Ha raccontato la lotta lunga e coraggiosa dei Disoccupati Organizzati per 
coniugare lavoro e ambiente, sia con la vertenza verso il Comune per la 
raccolta differenziata porta a porta che ha ottenuto alcuni risultati 
parziali, sia nel rivendicare il lavoro per le bonifiche, in particolare nei 
quartieri più colpiti dall'inquinamento, Tamburi e Paolo VI. I Disoccupati 
Organizzati hanno partecipato a tutte le iniziative di lotta insieme agli 
operai Ilva perché vogliono anch'essi salute e lavoro e non 20mila nuovi 
disoccupati. Ha quindi letto l'intervento dei lavoratori cimiteriali che, 
collocati con il loro lavoro nel luogo che registra i tanti morti da lavoro 
e da inquinamento, sono anch'essi colpiti dalle polveri e veleni dell'Ilva, 
dato che il cimitero si trova nella zona più inquinata del quartiere 
Tamburi, più vicina ai parchi minerali dell'Ilva, e pertanto sono esposti 
per 6 ore al giorno e per tanti anni all'inquinamento delle polveri che si 
mischiano con quelle provenienti dai parchi.
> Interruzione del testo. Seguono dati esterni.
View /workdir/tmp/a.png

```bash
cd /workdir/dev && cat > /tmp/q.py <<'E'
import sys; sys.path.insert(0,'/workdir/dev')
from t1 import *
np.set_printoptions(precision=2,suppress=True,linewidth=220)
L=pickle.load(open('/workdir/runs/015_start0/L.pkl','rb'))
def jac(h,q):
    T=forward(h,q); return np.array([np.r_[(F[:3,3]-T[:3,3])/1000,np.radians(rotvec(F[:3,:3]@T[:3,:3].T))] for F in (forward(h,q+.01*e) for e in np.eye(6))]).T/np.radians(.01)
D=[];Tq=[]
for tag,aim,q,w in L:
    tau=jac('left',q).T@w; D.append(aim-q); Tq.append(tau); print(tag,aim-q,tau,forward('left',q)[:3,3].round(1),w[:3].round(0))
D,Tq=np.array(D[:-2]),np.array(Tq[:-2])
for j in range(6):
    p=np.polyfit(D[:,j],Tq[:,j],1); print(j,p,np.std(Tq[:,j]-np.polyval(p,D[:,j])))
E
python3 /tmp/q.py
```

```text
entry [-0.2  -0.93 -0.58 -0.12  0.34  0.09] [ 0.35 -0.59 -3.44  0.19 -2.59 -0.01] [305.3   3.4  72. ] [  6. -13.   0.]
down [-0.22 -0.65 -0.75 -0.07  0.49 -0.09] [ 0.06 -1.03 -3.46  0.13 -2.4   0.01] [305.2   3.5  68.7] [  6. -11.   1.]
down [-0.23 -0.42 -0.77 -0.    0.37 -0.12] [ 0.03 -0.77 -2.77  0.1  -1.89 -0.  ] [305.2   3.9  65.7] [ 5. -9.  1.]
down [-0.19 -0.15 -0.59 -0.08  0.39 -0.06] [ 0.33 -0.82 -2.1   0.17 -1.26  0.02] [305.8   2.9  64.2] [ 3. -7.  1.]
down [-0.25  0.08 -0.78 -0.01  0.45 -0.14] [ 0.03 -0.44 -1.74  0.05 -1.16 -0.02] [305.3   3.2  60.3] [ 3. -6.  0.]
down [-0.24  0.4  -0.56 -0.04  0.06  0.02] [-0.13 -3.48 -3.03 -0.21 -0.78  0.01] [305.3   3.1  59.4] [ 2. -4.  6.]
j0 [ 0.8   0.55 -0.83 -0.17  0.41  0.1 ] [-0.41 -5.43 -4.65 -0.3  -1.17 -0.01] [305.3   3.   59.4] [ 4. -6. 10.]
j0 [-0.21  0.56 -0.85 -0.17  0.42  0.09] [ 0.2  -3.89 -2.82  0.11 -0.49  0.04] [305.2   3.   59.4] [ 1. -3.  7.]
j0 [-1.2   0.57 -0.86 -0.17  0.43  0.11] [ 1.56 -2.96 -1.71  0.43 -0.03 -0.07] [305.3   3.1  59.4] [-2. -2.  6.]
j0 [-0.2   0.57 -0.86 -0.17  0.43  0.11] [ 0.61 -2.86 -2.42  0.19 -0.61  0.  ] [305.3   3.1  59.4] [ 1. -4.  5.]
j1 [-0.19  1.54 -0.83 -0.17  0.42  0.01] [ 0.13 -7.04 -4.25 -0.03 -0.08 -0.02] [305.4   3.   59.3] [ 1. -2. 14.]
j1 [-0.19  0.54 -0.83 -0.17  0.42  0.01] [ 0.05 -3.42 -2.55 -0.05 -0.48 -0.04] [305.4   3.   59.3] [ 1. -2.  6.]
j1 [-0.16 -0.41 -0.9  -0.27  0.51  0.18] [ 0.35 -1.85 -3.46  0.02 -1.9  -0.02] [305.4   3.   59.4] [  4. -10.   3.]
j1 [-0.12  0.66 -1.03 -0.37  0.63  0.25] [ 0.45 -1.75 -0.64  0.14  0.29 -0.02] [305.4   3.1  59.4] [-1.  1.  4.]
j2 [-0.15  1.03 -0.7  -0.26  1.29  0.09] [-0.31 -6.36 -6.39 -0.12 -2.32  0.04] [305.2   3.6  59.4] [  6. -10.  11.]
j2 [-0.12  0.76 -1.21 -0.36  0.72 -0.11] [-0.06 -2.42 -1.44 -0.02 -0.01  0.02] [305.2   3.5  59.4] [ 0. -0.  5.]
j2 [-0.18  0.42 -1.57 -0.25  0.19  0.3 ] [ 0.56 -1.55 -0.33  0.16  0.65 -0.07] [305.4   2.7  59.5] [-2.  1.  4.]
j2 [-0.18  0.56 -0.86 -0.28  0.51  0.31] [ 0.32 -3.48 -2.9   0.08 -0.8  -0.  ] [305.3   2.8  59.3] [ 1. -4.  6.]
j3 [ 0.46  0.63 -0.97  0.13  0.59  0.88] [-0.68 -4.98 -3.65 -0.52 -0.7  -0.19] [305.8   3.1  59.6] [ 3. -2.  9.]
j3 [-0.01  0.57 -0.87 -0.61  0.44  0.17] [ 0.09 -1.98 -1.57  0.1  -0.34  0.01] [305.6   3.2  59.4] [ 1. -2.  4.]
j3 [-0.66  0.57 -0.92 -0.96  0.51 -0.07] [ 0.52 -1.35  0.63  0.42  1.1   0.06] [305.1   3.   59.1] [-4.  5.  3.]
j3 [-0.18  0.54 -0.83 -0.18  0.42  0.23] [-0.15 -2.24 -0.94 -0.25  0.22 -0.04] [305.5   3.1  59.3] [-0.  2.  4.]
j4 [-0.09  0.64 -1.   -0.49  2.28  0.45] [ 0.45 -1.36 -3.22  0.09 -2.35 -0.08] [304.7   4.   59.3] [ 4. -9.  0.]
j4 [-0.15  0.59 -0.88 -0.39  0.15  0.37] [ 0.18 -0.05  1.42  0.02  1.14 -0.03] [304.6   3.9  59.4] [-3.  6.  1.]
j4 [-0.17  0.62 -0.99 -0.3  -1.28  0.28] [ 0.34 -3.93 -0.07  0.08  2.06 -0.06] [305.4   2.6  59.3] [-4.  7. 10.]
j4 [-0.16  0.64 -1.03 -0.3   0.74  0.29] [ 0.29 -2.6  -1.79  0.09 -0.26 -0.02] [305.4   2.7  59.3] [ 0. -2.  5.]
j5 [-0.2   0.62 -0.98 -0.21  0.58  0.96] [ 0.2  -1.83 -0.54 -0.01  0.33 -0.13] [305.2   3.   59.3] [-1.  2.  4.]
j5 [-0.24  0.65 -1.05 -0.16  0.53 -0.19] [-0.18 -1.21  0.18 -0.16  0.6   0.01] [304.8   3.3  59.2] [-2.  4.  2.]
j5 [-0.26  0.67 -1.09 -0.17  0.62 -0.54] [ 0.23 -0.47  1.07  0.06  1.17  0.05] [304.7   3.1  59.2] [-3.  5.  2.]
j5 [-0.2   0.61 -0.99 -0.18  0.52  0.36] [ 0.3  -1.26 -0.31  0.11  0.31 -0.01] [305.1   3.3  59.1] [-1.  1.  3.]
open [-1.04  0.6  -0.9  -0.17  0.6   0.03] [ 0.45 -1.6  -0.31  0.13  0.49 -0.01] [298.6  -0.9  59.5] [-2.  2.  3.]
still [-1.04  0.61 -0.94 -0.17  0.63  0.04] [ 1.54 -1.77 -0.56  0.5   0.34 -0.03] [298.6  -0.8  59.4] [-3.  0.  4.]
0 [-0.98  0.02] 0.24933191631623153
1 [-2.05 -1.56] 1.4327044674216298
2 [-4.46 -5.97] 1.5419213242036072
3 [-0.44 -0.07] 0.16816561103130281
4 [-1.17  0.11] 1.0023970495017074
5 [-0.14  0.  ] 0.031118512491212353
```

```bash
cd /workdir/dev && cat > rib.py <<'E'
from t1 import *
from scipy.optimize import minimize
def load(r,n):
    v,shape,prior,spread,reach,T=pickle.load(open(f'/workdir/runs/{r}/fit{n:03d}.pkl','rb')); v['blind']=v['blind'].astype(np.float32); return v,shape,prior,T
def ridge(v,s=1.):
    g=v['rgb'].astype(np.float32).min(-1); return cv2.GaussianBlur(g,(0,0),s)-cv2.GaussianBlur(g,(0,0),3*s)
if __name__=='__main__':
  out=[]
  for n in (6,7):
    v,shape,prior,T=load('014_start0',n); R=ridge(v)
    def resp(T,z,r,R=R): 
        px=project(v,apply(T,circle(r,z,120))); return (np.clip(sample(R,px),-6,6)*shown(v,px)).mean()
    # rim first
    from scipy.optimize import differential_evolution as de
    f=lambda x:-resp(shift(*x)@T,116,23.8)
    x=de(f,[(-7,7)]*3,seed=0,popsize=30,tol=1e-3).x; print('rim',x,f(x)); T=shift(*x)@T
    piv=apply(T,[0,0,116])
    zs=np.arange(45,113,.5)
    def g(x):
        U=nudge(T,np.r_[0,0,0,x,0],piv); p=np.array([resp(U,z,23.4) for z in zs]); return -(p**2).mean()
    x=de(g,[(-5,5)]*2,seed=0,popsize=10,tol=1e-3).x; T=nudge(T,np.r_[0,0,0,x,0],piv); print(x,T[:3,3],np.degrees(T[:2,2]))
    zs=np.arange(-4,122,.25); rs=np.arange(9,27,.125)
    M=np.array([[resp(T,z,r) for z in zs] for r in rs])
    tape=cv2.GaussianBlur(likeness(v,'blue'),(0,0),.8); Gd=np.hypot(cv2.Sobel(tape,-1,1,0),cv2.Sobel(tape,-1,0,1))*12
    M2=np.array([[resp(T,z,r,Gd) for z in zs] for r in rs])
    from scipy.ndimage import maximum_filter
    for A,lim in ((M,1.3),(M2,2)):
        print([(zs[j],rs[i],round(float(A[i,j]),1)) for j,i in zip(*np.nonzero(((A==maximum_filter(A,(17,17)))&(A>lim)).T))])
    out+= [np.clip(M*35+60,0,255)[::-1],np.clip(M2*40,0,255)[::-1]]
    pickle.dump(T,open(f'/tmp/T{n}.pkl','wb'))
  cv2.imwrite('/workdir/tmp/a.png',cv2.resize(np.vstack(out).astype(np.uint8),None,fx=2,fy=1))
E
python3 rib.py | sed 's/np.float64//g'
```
Per questo, anche i lavoratori 
cimiteriali sono ora diventati un importante settore in lotta.

I compagni di Taranto hanno poi ripreso con un altro intervento, l'importanza 
di venire a Taranto, di non accontentarsi delle informazioni, spesso 
strumentali e spettacolarizzate, per conoscere effettivamente la situazione 
della fabbrica, degli operai e per confrontarsi con essi e con i cittadini 
dei Tamburi; e hanno ribadito con forza che serve a Taranto una rivolta 
popolare come risposta effettiva alla situazione e possibilità delle masse 
di prendere nelle mani il loro destino.

Altri compagni sono intervenuti con indicazioni e domande sulla necessità 
del coordinamento delle lotte, sulla necessità di uno sciopero generale, 
sulla battaglia per la nazionalizzazione  e il controllo operaio, e hanno 
chiesto alla Rete cosa pensa di queste indicazioni.
I compagni della Rete hanno detto che loro sono in linea di massima d'accordo 
su tutto questo, ma non sono un sindacato e che per questi obiettivi serve 
ora prima di tutto comprendere la natura nazionale della battaglia all'Ilva 
per accumulare le forze per essa, serve che lo sciopero sia nelle mani degli 
operai che si organizzano indipendentemente dai sindacati confederali, cosa 
che è ancora in una fase iniziale e che avviene in uno scontro con chi mette 
in contrapposizione operai e cittadini; serve unità sugli obiettivi che 
abbiano come gambe operai e masse popolari, tenendo conto che l'Ilva è stata 
industria di Stato per tanti anni, che questo Stato, questi governi sono o 
al servizio di Riva o vogliono togliere le castagne dal fuoco a Riva; e che 
la lotta deve svilupparsi per tappe per raggiungere i suoi obiettivi. 
Infine, hanno detto a tutti coloro che fanno proposte di fare la scelta di 
portarle direttamente agli operai dell'Ilva e ai cittadini dei Tamburi e di 
confrontarsi con essi. E' a questo che serve l'iniziativa nazionale del 22 
marzo che non è un punto di arrivo ma un punto di partenza nella battaglia 
che si può e si deve vincere e noi abbiamo fiducia che la mobilitazione 
operaia e popolare vincerà e farà di Taranto un punto di forza del 
cambiamento della situazione sociale e politica del paese.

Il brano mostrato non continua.